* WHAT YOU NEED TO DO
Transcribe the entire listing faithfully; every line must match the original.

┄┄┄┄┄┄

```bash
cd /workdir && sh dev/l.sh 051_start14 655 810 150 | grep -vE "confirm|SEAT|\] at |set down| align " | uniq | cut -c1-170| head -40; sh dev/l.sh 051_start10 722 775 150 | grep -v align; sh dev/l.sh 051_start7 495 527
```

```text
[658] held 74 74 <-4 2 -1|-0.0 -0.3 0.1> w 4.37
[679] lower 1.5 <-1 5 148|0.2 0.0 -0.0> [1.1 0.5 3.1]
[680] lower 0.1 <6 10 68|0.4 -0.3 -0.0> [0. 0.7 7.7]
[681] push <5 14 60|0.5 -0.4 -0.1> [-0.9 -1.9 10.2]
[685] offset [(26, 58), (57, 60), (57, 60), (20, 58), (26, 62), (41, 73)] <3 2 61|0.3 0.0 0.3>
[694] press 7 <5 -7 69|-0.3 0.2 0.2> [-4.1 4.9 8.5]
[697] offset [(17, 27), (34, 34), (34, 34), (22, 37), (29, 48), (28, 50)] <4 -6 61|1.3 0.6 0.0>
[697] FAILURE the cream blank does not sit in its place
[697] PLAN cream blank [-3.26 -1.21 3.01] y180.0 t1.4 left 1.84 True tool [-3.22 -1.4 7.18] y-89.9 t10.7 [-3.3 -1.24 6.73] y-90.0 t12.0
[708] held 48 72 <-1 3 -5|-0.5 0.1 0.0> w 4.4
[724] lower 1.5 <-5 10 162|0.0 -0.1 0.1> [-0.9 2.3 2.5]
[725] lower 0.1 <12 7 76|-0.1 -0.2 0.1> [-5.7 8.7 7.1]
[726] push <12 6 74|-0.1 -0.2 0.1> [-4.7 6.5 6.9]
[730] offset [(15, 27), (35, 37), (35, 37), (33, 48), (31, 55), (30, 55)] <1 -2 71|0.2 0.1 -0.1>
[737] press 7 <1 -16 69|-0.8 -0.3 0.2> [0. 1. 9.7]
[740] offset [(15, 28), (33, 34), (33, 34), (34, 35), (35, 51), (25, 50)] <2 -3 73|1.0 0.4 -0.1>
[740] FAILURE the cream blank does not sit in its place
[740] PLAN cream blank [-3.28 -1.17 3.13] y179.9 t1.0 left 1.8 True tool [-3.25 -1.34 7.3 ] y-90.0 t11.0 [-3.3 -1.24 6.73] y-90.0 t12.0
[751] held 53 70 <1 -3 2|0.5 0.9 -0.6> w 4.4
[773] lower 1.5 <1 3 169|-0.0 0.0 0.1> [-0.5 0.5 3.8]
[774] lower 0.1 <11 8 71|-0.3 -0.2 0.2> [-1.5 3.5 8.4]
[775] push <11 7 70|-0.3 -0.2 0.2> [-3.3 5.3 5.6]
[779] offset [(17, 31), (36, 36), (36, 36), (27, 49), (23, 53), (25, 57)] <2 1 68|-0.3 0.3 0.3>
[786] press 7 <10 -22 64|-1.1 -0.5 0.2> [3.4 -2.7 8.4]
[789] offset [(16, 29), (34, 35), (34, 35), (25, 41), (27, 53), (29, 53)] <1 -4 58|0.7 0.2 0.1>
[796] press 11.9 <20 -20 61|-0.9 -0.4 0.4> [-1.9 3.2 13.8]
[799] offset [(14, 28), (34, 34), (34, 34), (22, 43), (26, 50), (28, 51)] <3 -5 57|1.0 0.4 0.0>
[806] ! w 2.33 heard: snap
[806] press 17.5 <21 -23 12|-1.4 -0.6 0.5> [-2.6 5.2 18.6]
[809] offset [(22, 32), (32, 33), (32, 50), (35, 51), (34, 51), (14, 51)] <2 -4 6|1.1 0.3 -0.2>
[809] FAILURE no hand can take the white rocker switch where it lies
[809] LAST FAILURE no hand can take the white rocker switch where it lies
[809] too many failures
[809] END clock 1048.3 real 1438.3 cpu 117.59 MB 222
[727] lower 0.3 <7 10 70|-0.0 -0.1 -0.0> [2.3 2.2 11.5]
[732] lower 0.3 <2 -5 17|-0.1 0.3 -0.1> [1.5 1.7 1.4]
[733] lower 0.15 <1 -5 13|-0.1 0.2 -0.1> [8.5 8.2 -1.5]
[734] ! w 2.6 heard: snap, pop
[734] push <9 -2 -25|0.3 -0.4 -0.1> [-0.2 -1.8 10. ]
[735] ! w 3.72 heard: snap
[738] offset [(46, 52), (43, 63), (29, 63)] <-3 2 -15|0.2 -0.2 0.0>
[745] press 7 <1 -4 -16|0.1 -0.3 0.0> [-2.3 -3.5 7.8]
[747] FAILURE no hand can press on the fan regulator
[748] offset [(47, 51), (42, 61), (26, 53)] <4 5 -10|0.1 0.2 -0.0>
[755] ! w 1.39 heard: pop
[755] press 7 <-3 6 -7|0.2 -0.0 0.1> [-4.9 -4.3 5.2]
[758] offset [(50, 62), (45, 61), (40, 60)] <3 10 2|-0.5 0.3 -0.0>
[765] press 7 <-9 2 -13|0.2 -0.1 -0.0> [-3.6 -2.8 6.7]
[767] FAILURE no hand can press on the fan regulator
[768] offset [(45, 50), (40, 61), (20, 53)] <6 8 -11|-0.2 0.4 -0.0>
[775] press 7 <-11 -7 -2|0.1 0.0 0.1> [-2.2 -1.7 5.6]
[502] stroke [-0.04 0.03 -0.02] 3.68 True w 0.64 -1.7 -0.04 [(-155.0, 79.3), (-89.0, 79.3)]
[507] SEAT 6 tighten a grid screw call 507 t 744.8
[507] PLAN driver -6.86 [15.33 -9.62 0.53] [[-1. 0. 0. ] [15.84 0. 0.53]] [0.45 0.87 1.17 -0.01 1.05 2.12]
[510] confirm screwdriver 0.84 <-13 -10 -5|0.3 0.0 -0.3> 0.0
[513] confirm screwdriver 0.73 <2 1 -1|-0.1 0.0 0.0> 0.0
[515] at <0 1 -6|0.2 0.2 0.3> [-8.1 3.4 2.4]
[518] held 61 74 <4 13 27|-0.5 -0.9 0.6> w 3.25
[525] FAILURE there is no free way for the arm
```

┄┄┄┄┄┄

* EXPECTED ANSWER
```bash
cd /workdir && sh dev/l.sh 051_start14 655 810 150 | grep -vE "confirm|SEAT|\] at |set down| align " | uniq | cut -c1-170| head -40; sh dev/l.sh 051_start10 722 775 150 | grep -v align; sh dev/l.sh 051_start7 495 527
```

```text
[658] held 74 74 <-4 2 -1|-0.0 -0.3 0.1> w 4.37
[679] lower 1.5 <-1 5 148|0.2 0.0 -0.0> [1.1 0.5 3.1]
[680] lower 0.1 <6 10 68|0.4 -0.3 -0.0> [0. 0.7 7.7]
[681] push <5 14 60|0.5 -0.4 -0.1> [-0.9 -1.9 10.2]
[685] offset [(26, 58), (57, 60), (57, 60), (20, 58), (26, 62), (41, 73)] <3 2 61|0.3 0.0 0.3>
[694] press 7 <5 -7 69|-0.3 0.2 0.2> [-4.1 4.9 8.5]
[697] offset [(17, 27), (34, 34), (34, 34), (22, 37), (29, 48), (28, 50)] <4 -6 61|1.3 0.6 0.0>
[697] FAILURE the cream blank does not sit in its place
[697] PLAN cream blank [-3.26 -1.21 3.01] y180.0 t1.4 left 1.84 True tool [-3.22 -1.4 7.18] y-89.9 t10.7 [-3.3 -1.24 6.73] y-90.0 t12.0
[708] held 48 72 <-1 3 -5|-0.5 0.1 0.0> w 4.4
[724] lower 1.5 <-5 10 162|0.0 -0.1 0.1> [-0.9 2.3 2.5]
[725] lower 0.1 <12 7 76|-0.1 -0.2 0.1> [-5.7 8.7 7.1]
[726] push <12 6 74|-0.1 -0.2 0.1> [-4.7 6.5 6.9]
[730] offset [(15, 27), (35, 37), (35, 37), (33, 48), (31, 55), (30, 55)] <1 -2 71|0.2 0.1 -0.1>
[737] press 7 <1 -16 69|-0.8 -0.3 0.2> [0. 1. 9.7]
[740] offset [(15, 28), (33, 34), (33, 34), (34, 35), (35, 51), (25, 50)] <2 -3 73|1.0 0.4 -0.1>
[740] FAILURE the cream blank does not sit in its place
[740] PLAN cream blank [-3.28 -1.17 3.13] y179.9 t1.0 left 1.8 True tool [-3.25 -1.34 7.3 ] y-90.0 t11.0 [-3.3 -1.24 6.73] y-90.0 t12.0
[751] held 53 70 <1 -3 2|0.5 0.9 -0.6> w 4.4
[773] lower 1.5 <1 3 169|-0.0 0.0 0.1> [-0.5 0.5 3.8]
[774] lower 0.1 <11 8 71|-0.3 -0.2 0.2> [-1.5 3.5 8.4]
[775] push <11 7 70|-0.3 -0.2 0.2> [-3.3 5.3 5.6]
[779] offset [(17, 31), (36, 36), (36, 36), (27, 49), (23, 53), (25, 57)] <2 1 68|-0.3 0.3 0.3>
[786] press 7 <10 -22 64|-1.1 -0.5 0.2> [3.4 -2.7 8.4]
[789] offset [(16, 29), (34, 35), (34, 35), (25, 41), (27, 53), (29, 53)] <1 -4 58|0.7 0.2 0.1>
[796] press 11.9 <20 -20 61|-0.9 -0.4 0.4> [-1.9 3.2 13.8]
[799] offset [(14, 28), (34, 34), (34, 34), (22, 43), (26, 50), (28, 51)] <3 -5 57|1.0 0.4 0.0>
[806] ! w 2.33 heard: snap
[806] press 17.5 <21 -23 12|-1.4 -0.6 0.5> [-2.6 5.2 18.6]
[809] offset [(22, 32), (32, 33), (32, 50), (35, 51), (34, 51), (14, 51)] <2 -4 6|1.1 0.3 -0.2>
[809] FAILURE no hand can take the white rocker switch where it lies
[809] LAST FAILURE no hand can take the white rocker switch where it lies
[809] too many failures
[809] END clock 1048.3 real 1438.3 cpu 117.59 MB 222
[727] lower 0.3 <7 10 70|-0.0 -0.1 -0.0> [2.3 2.2 11.5]
[732] lower 0.3 <2 -5 17|-0.1 0.3 -0.1> [1.5 1.7 1.4]
[733] lower 0.15 <1 -5 13|-0.1 0.2 -0.1> [8.5 8.2 -1.5]
[734] ! w 2.6 heard: snap, pop
[734] push <9 -2 -25|0.3 -0.4 -0.1> [-0.2 -1.8 10. ]
[735] ! w 3.72 heard: snap
[738] offset [(46, 52), (43, 63), (29, 63)] <-3 2 -15|0.2 -0.2 0.0>
[745] press 7 <1 -4 -16|0.1 -0.3 0.0> [-2.3 -3.5 7.8]
[747] FAILURE no hand can press on the fan regulator
[748] offset [(47, 51), (42, 61), (26, 53)] <4 5 -10|0.1 0.2 -0.0>
[755] ! w 1.39 heard: pop
[755] press 7 <-3 6 -7|0.2 -0.0 0.1> [-4.9 -4.3 5.2]
[758] offset [(50, 62), (45, 61), (40, 60)] <3 10 2|-0.5 0.3 -0.0>
[765] press 7 <-9 2 -13|0.2 -0.1 -0.0> [-3.6 -2.8 6.7]
[767] FAILURE no hand can press on the fan regulator
[768] offset [(45, 50), (40, 61), (20, 53)] <6 8 -11|-0.2 0.4 -0.0>
[775] press 7 <-11 -7 -2|0.1 0.0 0.1> [-2.2 -1.7 5.6]
[502] stroke [-0.04 0.03 -0.02] 3.68 True w 0.64 -1.7 -0.04 [(-155.0, 79.3), (-89.0, 79.3)]
[507] SEAT 6 tighten a grid screw call 507 t 744.8
[507] PLAN driver -6.86 [15.33 -9.62 0.53] [[-1. 0. 0. ] [15.84 0. 0.53]] [0.45 0.87 1.17 -0.01 1.05 2.12]
[510] confirm screwdriver 0.84 <-13 -10 -5|0.3 0.0 -0.3> 0.0
[513] confirm screwdriver 0.73 <2 1 -1|-0.1 0.0 0.0> 0.0
[515] at <0 1 -6|0.2 0.2 0.3> [-8.1 3.4 2.4]
[518] held 61 74 <4 13 27|-0.5 -0.9 0.6> w 3.25
[525] FAILURE there is no free way for the arm
```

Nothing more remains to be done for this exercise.